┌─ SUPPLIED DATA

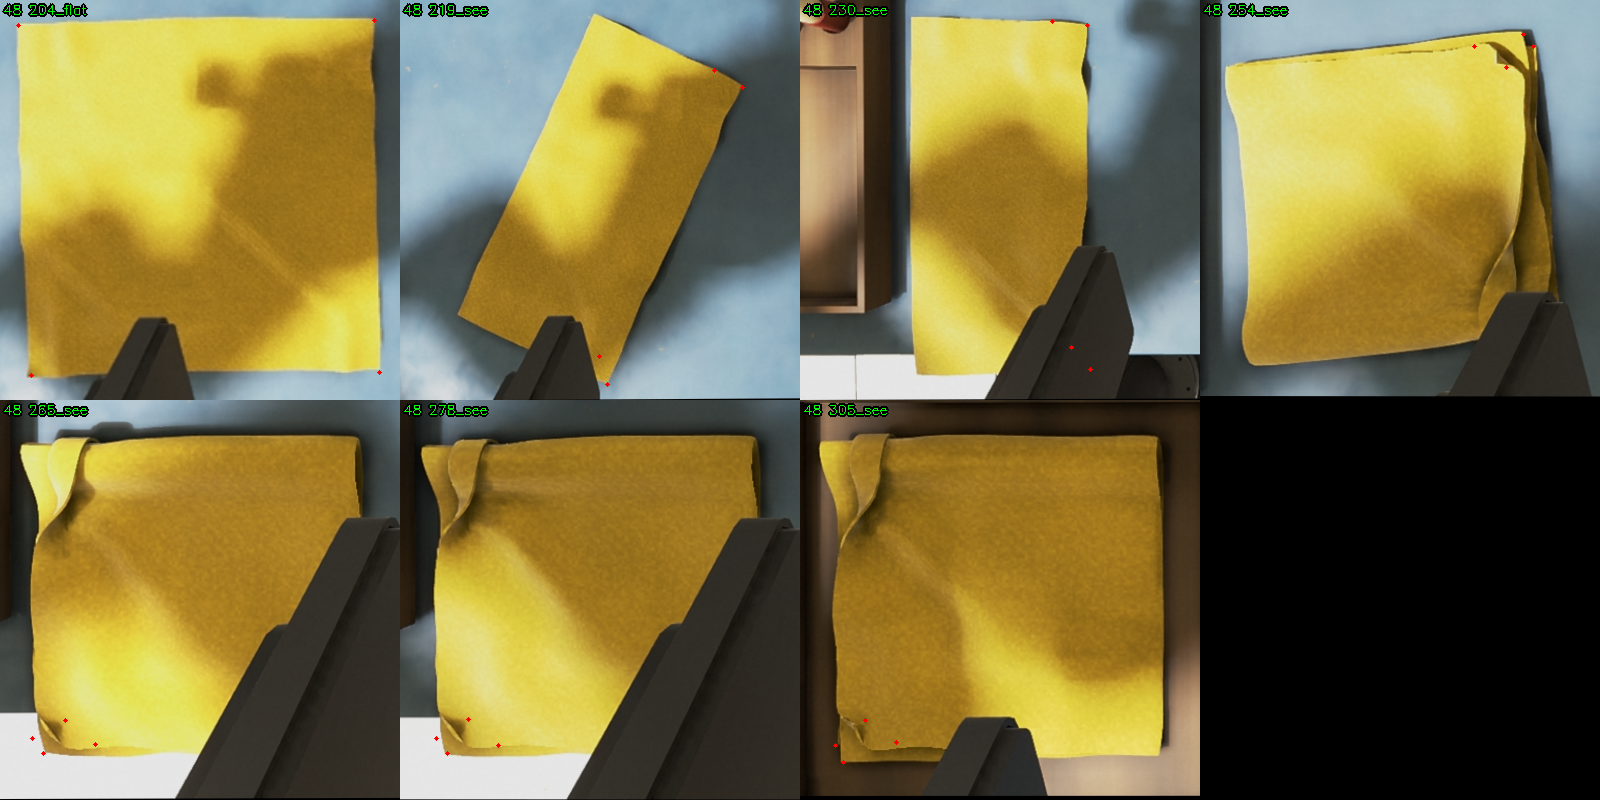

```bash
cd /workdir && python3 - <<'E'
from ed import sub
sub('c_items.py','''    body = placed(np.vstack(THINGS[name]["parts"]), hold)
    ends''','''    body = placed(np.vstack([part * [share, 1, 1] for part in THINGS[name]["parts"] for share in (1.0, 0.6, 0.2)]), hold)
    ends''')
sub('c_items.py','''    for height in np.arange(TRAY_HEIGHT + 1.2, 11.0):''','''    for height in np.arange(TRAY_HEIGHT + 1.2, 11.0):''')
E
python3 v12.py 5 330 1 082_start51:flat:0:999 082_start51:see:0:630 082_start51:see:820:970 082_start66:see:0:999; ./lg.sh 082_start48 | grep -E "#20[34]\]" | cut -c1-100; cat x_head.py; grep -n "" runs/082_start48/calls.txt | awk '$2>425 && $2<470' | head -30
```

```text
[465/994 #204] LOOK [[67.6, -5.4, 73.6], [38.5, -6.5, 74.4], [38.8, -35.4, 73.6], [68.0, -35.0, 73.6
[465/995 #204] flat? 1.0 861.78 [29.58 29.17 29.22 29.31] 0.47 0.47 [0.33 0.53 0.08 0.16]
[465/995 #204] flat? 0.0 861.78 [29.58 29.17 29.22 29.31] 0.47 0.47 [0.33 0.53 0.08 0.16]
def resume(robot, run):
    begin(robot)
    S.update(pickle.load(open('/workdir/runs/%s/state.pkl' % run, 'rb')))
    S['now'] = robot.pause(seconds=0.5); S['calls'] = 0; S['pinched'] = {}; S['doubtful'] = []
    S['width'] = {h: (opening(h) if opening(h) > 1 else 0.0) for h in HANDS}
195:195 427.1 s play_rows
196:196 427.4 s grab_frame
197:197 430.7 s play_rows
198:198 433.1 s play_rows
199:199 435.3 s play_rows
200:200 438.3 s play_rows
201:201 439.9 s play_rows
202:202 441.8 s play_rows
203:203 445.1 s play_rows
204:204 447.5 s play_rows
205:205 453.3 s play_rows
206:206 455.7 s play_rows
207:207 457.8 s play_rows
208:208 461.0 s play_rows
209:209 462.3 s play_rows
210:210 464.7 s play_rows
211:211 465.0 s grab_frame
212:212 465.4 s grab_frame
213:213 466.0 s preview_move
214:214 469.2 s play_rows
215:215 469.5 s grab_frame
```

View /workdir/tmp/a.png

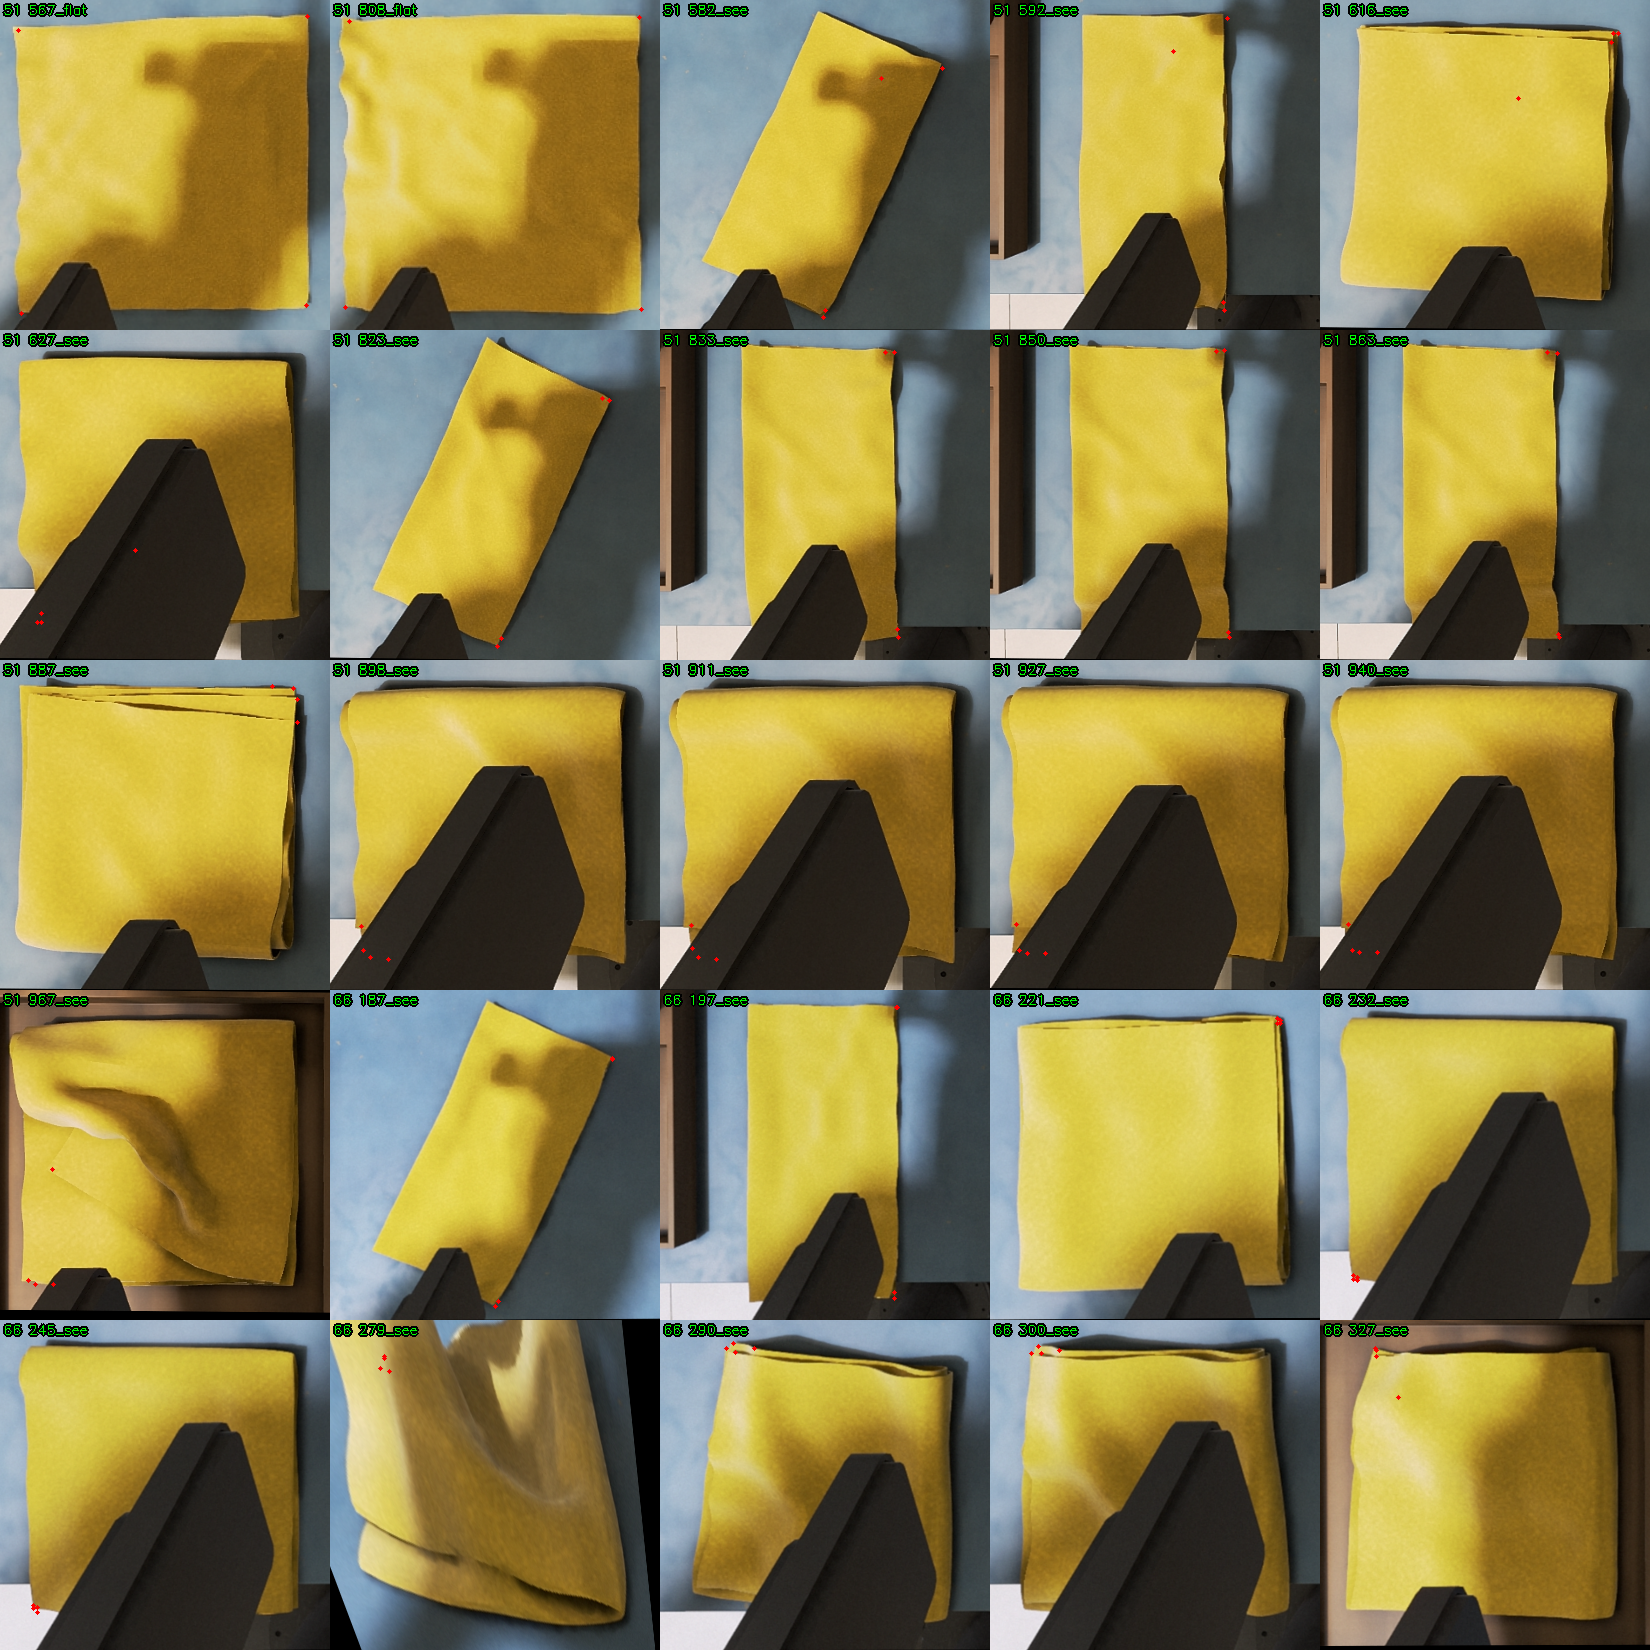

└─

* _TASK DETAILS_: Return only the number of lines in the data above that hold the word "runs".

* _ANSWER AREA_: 2